Drink driving prosecutions after the High Court ruling on language of test results

[Update 13/5/16: This decision has been overturned by the Court of Appeal. Read more here.]

A High Court decision delivered on Monday has thrown some drink driving prosecutions into doubt. The Government changed the law on Tuesday in an attempt to solve the problem, but what is the status of existing drink driving prosecutions?

The decision on Monday (DPP v. Avadenei) was the result of a consultative case stated – a procedure where a judge dealing with a specific case can refer a question of legal interpretation to the High Court for guidance. The question was whether a breath alcohol test result provided in English only was evidence which could be used to convict someone of drink driving. The High Court ruled that it was not.

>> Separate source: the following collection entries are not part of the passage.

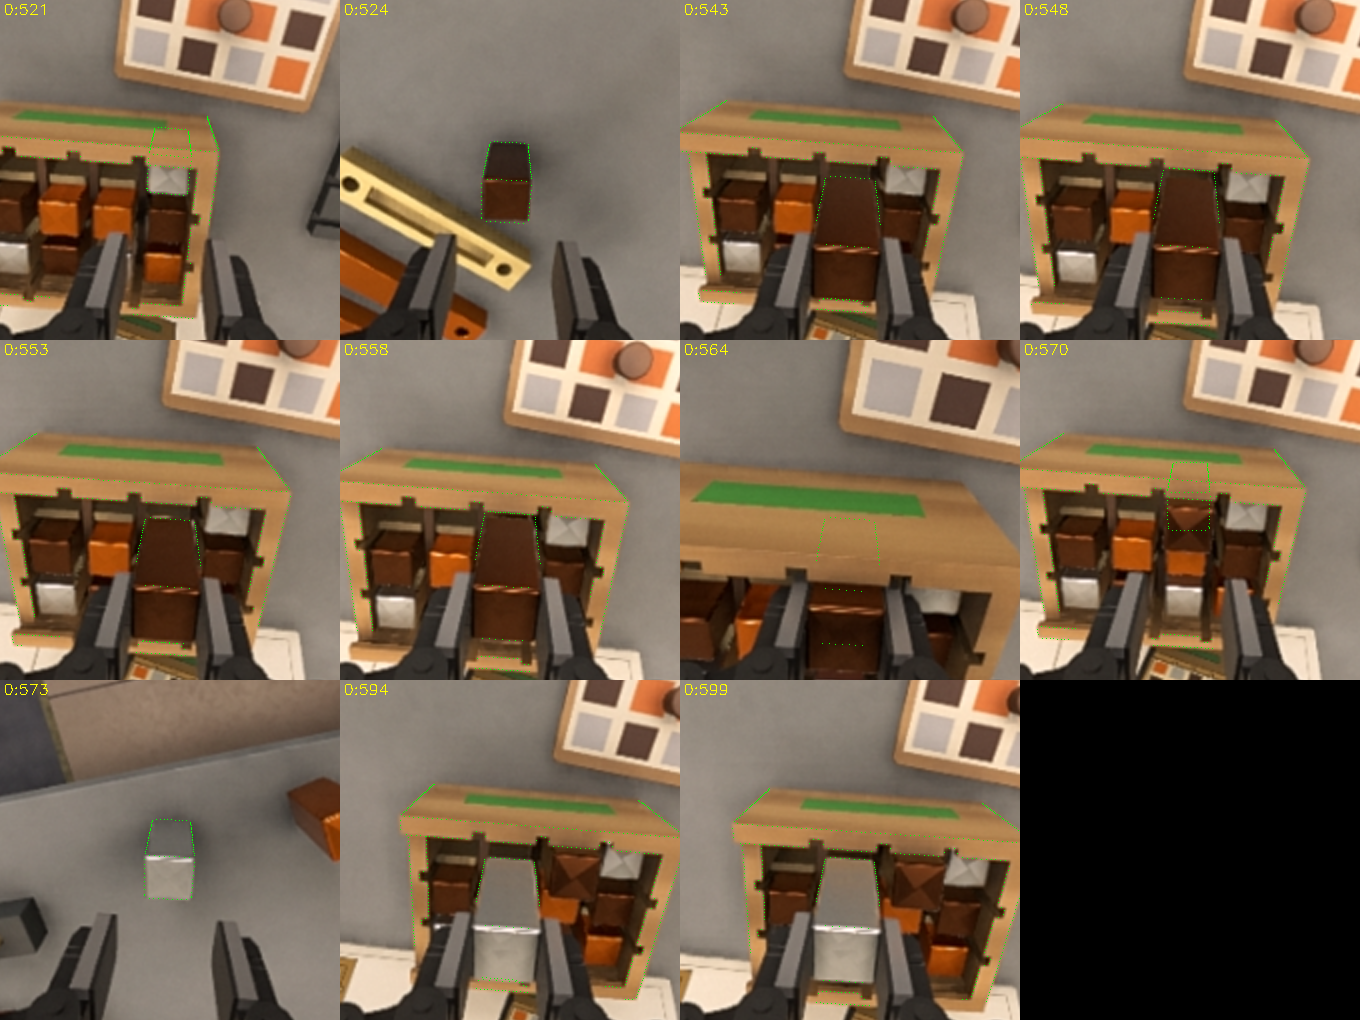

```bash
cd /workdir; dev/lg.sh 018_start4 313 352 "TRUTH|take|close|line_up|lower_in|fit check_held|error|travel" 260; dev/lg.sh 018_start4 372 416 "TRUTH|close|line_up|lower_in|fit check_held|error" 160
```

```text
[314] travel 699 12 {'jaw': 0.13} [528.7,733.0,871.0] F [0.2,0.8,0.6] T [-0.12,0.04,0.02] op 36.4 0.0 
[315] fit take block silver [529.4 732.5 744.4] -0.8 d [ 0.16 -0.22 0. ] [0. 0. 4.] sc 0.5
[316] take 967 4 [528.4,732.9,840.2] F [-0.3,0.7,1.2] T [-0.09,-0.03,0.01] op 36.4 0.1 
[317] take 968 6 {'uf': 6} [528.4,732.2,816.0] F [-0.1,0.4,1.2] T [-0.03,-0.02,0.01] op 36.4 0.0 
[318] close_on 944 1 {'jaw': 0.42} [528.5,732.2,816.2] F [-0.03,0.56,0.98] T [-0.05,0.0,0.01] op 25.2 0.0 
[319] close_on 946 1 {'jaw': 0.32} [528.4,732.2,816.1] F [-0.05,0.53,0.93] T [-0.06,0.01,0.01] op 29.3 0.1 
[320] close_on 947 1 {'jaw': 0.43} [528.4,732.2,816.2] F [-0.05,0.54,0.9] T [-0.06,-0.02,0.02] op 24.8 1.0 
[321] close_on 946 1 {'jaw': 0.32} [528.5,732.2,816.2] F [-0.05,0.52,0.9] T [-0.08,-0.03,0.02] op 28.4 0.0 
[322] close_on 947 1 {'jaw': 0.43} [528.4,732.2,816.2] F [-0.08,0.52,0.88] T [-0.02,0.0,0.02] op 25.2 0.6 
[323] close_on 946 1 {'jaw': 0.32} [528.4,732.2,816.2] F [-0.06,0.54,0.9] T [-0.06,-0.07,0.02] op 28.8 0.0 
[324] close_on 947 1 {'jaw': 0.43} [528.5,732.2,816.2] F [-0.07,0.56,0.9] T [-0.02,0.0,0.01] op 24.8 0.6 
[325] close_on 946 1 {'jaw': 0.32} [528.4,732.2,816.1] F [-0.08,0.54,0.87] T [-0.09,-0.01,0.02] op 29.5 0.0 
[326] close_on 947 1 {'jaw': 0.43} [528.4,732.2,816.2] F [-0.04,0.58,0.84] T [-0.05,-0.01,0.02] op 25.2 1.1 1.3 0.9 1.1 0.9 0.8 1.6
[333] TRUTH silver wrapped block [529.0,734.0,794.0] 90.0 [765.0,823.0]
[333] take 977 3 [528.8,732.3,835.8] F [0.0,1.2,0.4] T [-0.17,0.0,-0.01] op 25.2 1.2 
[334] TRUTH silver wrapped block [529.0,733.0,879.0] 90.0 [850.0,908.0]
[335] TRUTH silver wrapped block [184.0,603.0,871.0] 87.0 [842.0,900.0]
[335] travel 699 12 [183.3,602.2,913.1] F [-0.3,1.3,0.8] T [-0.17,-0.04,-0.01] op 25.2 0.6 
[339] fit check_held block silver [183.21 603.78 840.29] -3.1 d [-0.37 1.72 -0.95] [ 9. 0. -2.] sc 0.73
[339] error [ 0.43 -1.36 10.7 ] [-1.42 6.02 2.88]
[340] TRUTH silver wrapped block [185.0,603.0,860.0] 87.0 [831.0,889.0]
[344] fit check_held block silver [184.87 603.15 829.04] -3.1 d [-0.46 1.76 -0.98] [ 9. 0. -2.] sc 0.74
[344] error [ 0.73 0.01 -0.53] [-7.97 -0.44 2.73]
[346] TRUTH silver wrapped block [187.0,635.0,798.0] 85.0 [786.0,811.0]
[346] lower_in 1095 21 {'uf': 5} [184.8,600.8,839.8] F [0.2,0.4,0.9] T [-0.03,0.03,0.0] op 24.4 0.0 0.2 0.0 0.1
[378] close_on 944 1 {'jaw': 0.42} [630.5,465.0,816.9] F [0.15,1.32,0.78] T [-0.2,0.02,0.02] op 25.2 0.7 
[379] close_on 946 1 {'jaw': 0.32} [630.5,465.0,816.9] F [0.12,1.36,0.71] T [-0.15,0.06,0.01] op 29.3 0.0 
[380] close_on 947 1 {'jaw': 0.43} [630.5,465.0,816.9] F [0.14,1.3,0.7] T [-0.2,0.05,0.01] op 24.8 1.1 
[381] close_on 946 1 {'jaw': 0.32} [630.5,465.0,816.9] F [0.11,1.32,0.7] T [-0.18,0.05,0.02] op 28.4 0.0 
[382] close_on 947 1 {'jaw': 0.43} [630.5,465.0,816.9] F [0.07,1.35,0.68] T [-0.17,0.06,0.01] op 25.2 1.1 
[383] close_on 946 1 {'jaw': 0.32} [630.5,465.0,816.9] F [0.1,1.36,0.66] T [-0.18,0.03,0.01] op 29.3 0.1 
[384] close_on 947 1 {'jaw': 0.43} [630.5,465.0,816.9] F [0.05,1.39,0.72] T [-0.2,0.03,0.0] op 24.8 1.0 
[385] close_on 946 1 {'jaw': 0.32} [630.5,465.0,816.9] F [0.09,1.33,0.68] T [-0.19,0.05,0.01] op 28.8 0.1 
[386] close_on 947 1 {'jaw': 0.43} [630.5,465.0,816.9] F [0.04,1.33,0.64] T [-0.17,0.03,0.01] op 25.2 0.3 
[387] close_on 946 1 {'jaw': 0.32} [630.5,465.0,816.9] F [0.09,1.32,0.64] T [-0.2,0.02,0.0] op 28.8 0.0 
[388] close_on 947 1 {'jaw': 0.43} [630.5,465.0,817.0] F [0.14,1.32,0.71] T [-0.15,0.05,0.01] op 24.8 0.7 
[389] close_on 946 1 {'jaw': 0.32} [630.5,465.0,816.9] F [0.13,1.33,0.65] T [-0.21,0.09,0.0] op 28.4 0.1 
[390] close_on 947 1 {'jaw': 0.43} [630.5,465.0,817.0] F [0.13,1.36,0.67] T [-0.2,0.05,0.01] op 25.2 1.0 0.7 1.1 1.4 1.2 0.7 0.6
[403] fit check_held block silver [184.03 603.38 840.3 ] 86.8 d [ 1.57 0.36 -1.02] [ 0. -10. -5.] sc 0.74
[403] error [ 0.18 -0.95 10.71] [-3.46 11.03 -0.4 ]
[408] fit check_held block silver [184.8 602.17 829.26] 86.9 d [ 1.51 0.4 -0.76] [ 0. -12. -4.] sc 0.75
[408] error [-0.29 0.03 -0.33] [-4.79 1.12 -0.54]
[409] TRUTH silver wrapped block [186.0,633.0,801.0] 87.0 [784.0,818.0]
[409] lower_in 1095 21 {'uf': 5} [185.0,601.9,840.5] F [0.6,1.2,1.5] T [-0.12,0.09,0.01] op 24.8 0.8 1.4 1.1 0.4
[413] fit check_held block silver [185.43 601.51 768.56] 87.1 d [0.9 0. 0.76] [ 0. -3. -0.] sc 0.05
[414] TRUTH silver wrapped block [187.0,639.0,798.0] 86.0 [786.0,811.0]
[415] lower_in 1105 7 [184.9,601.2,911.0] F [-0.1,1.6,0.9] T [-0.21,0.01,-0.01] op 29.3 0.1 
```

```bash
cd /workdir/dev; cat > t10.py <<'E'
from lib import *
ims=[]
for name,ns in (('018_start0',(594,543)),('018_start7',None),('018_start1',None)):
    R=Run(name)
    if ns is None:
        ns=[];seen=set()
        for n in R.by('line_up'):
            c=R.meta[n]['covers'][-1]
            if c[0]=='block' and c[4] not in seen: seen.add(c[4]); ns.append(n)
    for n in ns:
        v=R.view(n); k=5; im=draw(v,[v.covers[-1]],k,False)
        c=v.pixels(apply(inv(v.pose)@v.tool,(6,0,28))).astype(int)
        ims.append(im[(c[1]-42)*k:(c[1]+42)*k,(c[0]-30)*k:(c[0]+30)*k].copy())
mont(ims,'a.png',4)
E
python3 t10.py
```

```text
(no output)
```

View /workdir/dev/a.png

Breath alcohol tests are carried out in Ireland by trained Gardaí using Evidenzer machines manufactured by a private sector supplier (Nanoplus). An arrested driver suspected of drink driving is required to give breath samples by blowing into the apparatus which then produces a result contained in a printed document.

The Road Traffic Act 2010 dictates the procedure that must be followed by Gardaí when carrying out breath alcohol tests. It requires that the test result, known as a section 13 certificate, must be both “duly completed” and in the “prescribed form”. The form of this certificate is prescribed by the Minister for Transport and the relevant form at the time was clearly a single form in two parts: one part in English, followed by an identical part in Irish.

Evidenzer machines are programmed to print the test result in the format of a section 13 certificate and even though, according to a Garda witness in the case, the machines are capable of producing certificates in both English and Irish, in practice the certificates are printed in one language only. When asked whether a certificate produced in English only is “duly completed”, the High Court ruled that it is not.

[T]he document produced by the Evidenzer machine in this case corresponds to the form at pp. 3-4 [the English form] of the S.I. but not pp. 5-6 thereof [the Irish form] … it is not evidence at all and cannot be admitted.

Most drink driving prosecutions use such certificates to establish that the driver had consumed alcohol, so in the absence of other evidence available to establish guilt the prosecution must fail.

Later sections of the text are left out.